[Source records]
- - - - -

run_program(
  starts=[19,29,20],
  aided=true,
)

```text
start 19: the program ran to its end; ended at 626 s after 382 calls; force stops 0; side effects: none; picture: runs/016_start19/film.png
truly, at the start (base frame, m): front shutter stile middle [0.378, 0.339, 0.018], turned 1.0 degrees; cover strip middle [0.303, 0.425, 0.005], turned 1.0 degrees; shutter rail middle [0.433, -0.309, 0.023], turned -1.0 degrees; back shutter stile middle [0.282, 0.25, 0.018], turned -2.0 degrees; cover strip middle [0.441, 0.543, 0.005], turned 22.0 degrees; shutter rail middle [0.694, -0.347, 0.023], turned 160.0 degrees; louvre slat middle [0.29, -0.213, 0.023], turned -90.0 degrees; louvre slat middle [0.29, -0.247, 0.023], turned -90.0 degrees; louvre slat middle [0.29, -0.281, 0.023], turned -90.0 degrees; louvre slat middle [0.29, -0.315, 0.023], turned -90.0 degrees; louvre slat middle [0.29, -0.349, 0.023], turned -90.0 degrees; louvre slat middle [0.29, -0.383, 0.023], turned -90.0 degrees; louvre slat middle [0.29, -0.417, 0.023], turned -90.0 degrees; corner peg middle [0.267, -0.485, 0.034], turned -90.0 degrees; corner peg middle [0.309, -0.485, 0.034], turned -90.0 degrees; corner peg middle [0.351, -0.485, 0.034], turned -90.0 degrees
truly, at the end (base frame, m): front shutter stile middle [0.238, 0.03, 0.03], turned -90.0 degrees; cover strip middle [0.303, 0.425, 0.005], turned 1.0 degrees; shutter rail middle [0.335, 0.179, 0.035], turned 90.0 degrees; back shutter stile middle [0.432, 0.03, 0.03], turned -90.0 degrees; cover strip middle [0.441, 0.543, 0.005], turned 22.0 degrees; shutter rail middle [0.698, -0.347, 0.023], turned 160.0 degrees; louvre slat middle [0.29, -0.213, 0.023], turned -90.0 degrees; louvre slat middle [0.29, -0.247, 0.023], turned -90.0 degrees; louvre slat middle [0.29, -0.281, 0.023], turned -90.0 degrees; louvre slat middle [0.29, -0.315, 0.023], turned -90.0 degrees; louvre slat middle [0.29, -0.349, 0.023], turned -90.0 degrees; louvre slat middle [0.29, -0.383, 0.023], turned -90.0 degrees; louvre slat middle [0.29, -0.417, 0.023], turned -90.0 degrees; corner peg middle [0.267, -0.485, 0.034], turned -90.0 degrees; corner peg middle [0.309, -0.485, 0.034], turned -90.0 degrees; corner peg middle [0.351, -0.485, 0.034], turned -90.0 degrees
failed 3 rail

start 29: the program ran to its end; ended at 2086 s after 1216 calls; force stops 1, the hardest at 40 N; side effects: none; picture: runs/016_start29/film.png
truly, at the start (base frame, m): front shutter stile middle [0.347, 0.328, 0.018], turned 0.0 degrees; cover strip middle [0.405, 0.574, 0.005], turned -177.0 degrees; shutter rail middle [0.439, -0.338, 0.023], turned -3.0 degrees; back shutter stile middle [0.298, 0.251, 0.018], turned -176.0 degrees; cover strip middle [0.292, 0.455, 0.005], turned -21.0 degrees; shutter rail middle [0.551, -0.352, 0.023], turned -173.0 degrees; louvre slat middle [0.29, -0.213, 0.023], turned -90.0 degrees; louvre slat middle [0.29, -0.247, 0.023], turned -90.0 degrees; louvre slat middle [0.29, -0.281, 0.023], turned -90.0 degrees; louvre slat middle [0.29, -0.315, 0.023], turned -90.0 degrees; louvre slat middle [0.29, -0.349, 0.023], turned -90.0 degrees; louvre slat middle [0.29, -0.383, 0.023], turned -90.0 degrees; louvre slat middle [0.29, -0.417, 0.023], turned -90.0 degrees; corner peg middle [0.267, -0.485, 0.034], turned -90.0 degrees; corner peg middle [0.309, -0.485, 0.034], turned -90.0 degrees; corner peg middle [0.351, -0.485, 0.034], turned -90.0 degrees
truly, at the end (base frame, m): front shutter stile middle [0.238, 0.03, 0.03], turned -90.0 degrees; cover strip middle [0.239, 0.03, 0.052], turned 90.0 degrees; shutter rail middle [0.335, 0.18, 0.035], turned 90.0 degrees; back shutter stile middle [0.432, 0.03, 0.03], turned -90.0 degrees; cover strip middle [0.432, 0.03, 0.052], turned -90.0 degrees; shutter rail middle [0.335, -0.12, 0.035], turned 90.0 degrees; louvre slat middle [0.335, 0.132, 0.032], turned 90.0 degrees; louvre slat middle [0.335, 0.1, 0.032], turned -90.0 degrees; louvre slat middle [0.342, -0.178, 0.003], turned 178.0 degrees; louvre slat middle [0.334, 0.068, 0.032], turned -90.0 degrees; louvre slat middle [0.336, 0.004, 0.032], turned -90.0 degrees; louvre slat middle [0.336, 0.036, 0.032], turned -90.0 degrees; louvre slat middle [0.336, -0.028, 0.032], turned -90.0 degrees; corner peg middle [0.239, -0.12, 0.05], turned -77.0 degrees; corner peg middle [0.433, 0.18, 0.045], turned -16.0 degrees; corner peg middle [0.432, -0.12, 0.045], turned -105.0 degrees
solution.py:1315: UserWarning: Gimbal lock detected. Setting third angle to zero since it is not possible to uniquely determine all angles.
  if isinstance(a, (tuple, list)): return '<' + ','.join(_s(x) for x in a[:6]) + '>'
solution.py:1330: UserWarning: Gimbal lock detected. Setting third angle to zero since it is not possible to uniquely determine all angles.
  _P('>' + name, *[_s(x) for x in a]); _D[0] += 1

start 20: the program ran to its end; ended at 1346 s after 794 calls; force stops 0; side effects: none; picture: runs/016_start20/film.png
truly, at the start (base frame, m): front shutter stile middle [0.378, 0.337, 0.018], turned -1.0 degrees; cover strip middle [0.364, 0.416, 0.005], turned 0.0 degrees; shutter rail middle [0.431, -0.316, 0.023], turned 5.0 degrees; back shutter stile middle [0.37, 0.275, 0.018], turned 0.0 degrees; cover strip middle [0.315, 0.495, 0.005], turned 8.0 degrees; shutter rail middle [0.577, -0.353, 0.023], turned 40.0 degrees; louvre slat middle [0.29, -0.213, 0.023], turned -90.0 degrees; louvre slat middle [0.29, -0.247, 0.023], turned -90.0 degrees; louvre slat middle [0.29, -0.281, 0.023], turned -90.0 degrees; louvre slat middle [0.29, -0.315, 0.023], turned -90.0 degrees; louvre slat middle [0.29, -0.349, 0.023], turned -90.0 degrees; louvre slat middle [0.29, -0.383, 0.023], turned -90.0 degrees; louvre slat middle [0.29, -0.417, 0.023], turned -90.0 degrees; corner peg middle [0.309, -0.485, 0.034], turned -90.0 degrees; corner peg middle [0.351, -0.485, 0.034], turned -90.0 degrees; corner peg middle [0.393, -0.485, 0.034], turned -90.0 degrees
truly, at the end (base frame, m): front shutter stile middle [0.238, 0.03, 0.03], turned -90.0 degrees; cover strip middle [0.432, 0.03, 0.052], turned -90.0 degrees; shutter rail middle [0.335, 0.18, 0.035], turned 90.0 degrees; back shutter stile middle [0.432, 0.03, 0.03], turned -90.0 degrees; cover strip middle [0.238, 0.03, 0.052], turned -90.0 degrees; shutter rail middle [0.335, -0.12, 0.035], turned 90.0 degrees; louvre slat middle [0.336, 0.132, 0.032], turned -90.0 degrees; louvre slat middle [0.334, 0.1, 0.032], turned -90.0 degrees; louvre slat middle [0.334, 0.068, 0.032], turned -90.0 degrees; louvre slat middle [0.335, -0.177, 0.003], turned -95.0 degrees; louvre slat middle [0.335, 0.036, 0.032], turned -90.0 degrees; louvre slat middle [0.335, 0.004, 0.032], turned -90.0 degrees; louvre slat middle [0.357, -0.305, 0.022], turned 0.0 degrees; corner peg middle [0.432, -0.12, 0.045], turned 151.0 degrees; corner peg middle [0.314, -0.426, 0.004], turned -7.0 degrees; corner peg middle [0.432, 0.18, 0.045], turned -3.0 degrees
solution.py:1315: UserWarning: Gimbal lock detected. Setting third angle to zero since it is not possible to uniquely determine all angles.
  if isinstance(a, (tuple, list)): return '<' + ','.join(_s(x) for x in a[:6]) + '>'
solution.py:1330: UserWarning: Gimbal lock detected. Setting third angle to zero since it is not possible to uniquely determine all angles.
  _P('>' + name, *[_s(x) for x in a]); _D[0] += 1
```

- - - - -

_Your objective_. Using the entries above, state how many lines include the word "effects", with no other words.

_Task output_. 3